Jongin berlari ke hall, menghindari banyak wartawan, dan mendekap Kyungsoo setelahnya. "Bagaimana permainanku?"
"Aku rasa Chopin bangkit dari kubur untuk menyaksikan permainan pianomu." Kyungsoo tidak bisa mengekspresikan lebih baik lagi. "Dammit, Jongin! Marry me, Please!"
"Ya. Kita akan ke Paris setelah ini. Menikah, lalu mengadopsi beberapa anak. Aku dan kau tidak akan terpisahkan. Sebab semua sudah menyetujuinya. Lima tahun terlewati adalah demi hari ini, Soo. Ayah, Kris, Baekhyun, dan seluruh dunia. Aku sudah mengatakan kepada mereka bahwa aku akan menikahimu dalam waktu dekat. Aku akan memainkan Canon di pernikahan kita. Besiaplah, Jagi."
-fin-
.
.
"This is magic," Kai kecil berkata pada lelaki berkacamata di depannya. "You should learn from this music!"
"W-what?" Kyungsoo mengalami ketegangan yang parah. Ini panggung kompetisi pertamanya. Kris, guru piano sekaligus kakaknya mencari-cari dimana gerangan Kyungsoo. Sedangkan Kyungsoo kecil bersembunyi di toilet bersama anak sebayanya yang baru saja ia temui. Kyungsoo menangis karena tidak mau naik keatas panggung, dia ketakutan. Seorang anak kecil, berambut cokelat muda, mata sipit, dan berwajah mirip teddy bear datang menghampirinya. Kyungsoo kecil rasa, lelaki itu peri piano karena lelaki itu mirip dengan teddy bear di kotak musiknya.
"Canon is magic!" Kai bersemangat. "Dia meledak di kepalamu. Seperti Bom." Kai menggambarkan bom dengan tangan yang terbuka. Seminggu yang lalu, Kai kecil mendengarkan Canon untuk pertama kali. Itu langsung menjadi lagu favoritnya, dia menjadi terobsesi lalu menceritakan pendapatnya tentang lagu itu kepada siapapun yang ditemuinya.

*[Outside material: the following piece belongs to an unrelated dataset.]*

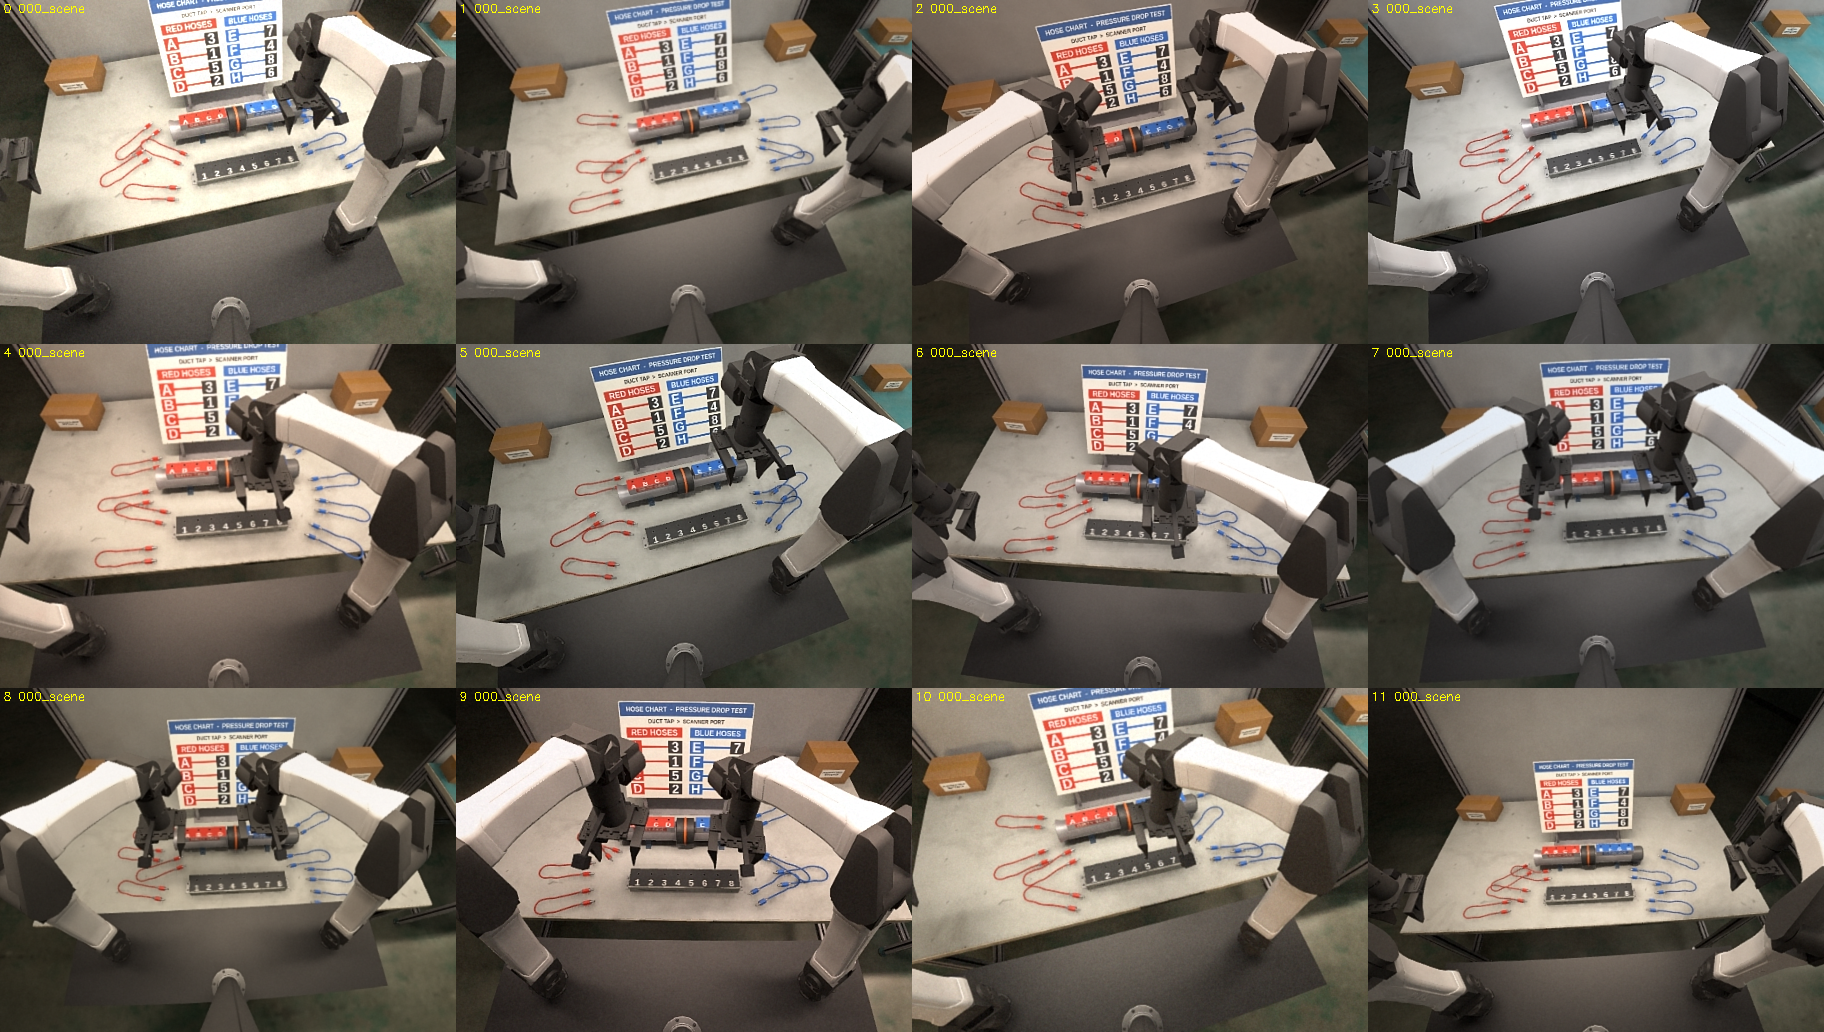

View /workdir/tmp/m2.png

"Lagu ini bisa menyerap kesedihan, Teman. Rasakan. Johann Pachelbel really genius. Dia memberi pesan. 'Tidak apa seburuk apa pun duniamu. Tidak apa kau tidak bisa melakukannya. Tidak apa ketika kau gagal. Kau pasti bisa. Bangkit, Teman. Berjuanglah bersama. Sedikit saja harapan yang kau punya, maka akan menjadi besar, melebar, lalu membawamu ke puncak tertinggi hingga keputusasaan itu sirna. Dan menciptakan dirimu yang baru!' "
Kyungsoo mengambil earphone milik Kai. Dia mendengarkan Canon, memejamkan mata lalu mengiyakan.

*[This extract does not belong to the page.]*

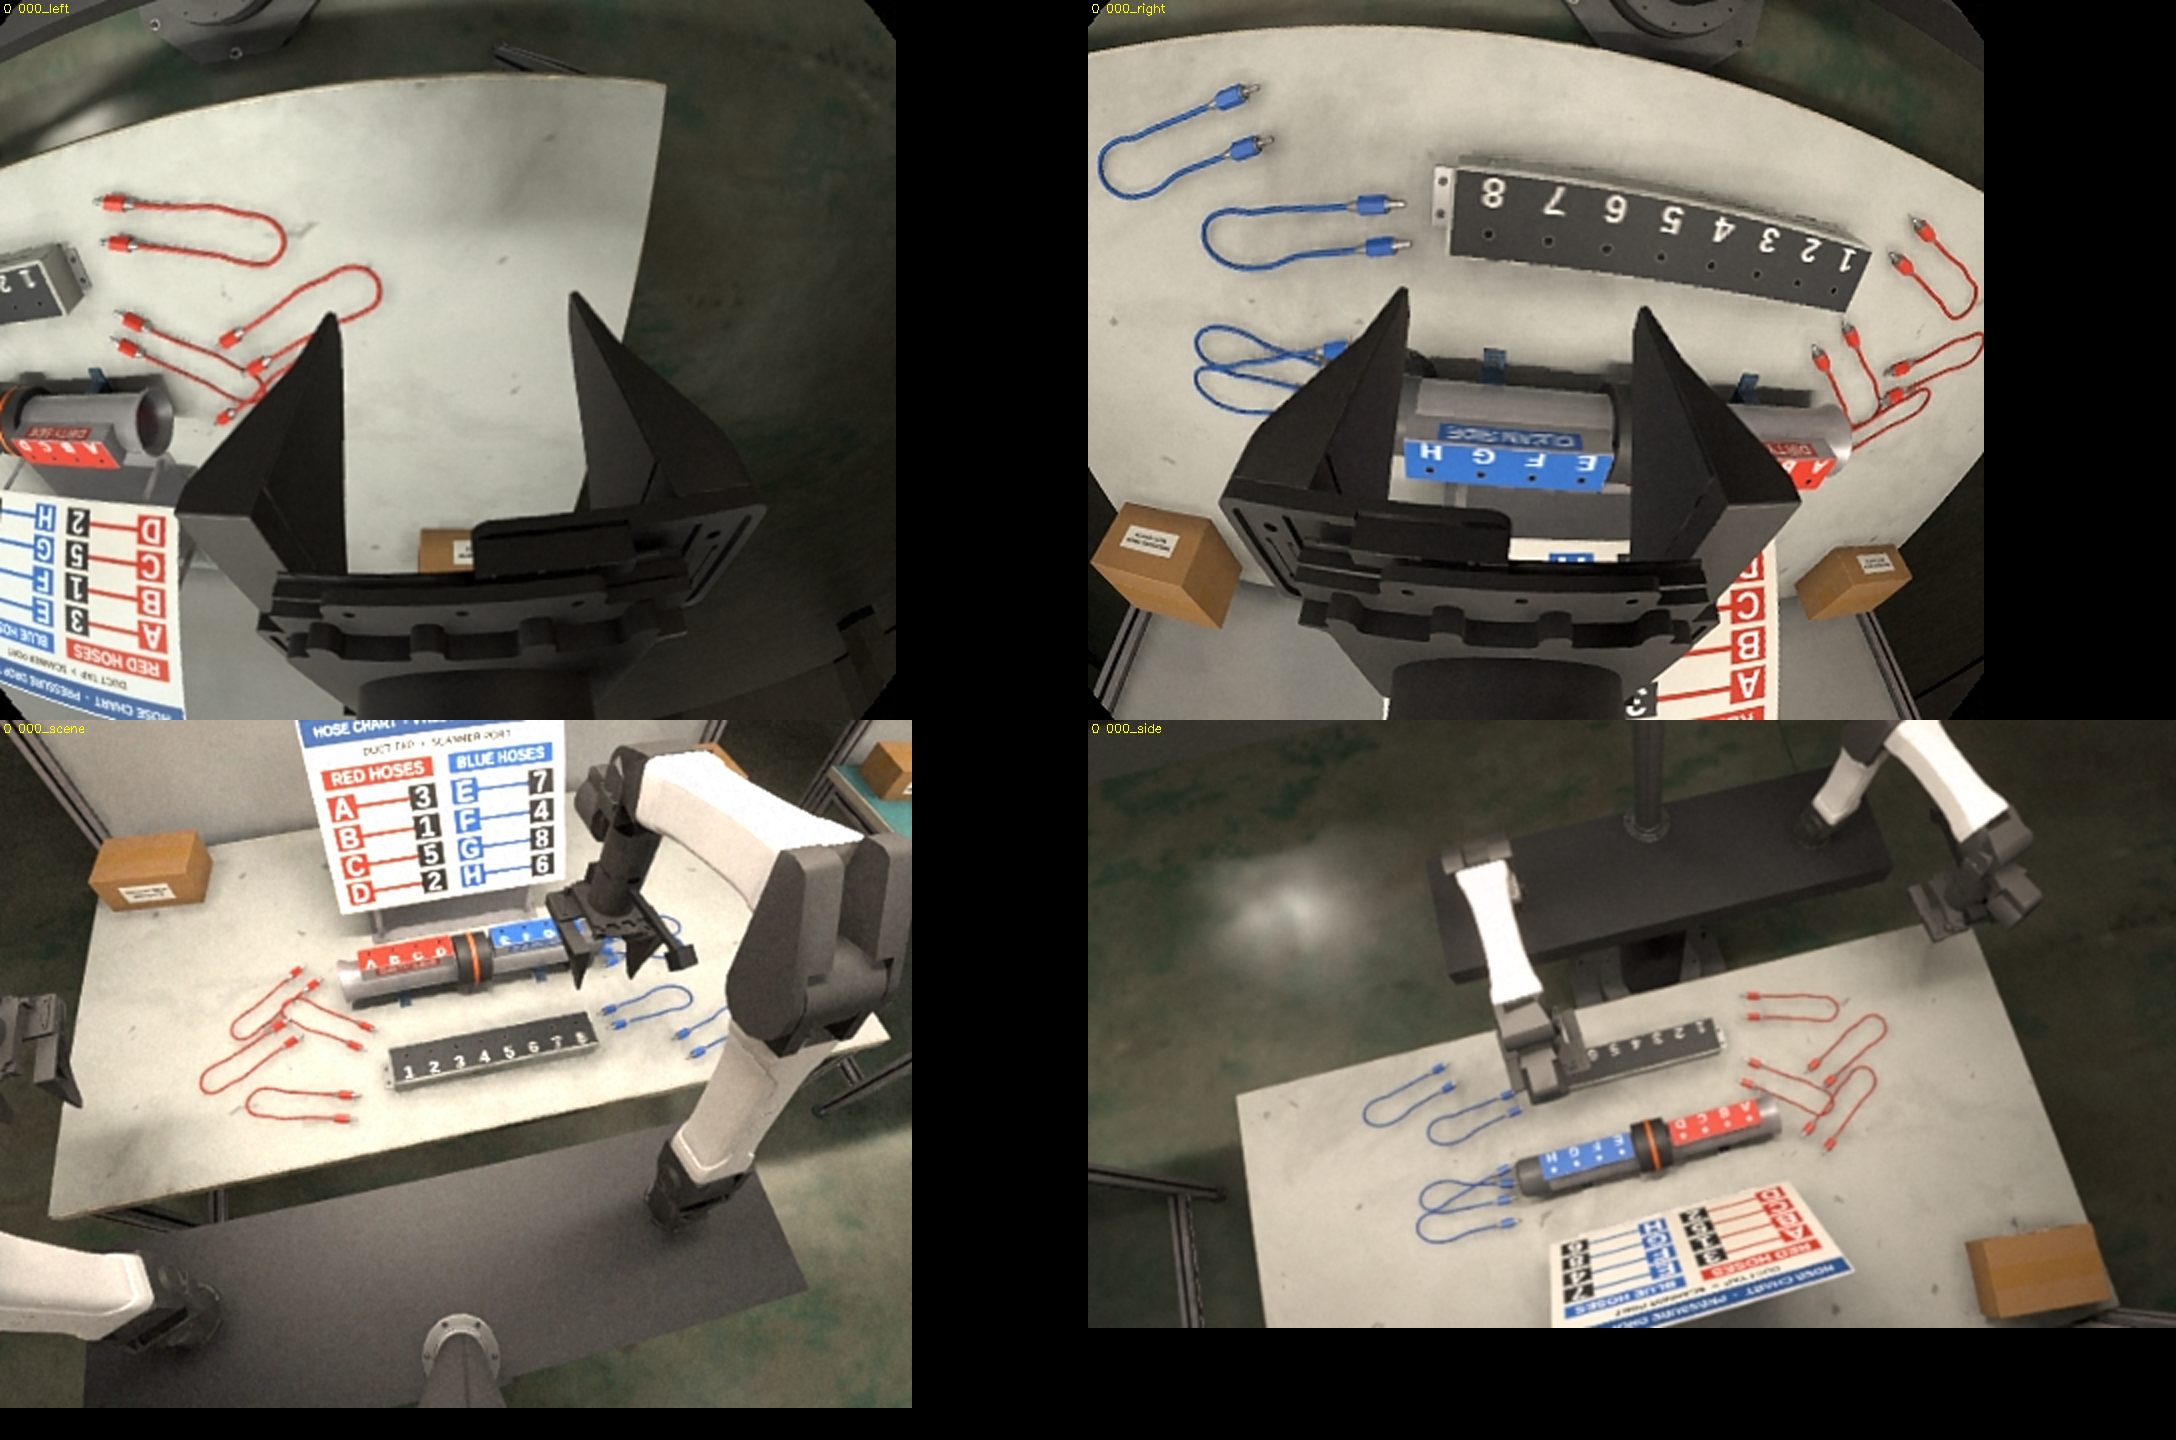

"Benar 'kan? Aku akan memainkan lagu ini di hari pernikahanku nanti!" lelaki kecil dihadapan Kyungsoo itu seperti tercipta dari banyak harapan dan mimpi. Detik itu juga Kyungsoo menyukainya.
"Terimakasih. Aku tidak akan gugup lagi," jawab Kyungsoo. "Terimakasih, Peri."
"Namaku Kai!" balas lelaki itu.
"Baiklah, Kai!"
Tiba-tiba nama Kyungsoo dipanggil untuk gilirannya memainkan piano. "Ah, aku harus pergi!"
Kai kecil melambai. Tersenyum gembira karena dia baru saja menjadi pahlawan bagi orang lain.
"Hey, Soo-ya! Darimana saja kamu? Barusan kau berbicara dengan siapa?" Kris berlari tergopoh-gopoh mengajak Kyungsoo untuk cepat keatas panggung.
"Aku baru saja bertemu jodohku, Hyung! Dia adalah peri piano."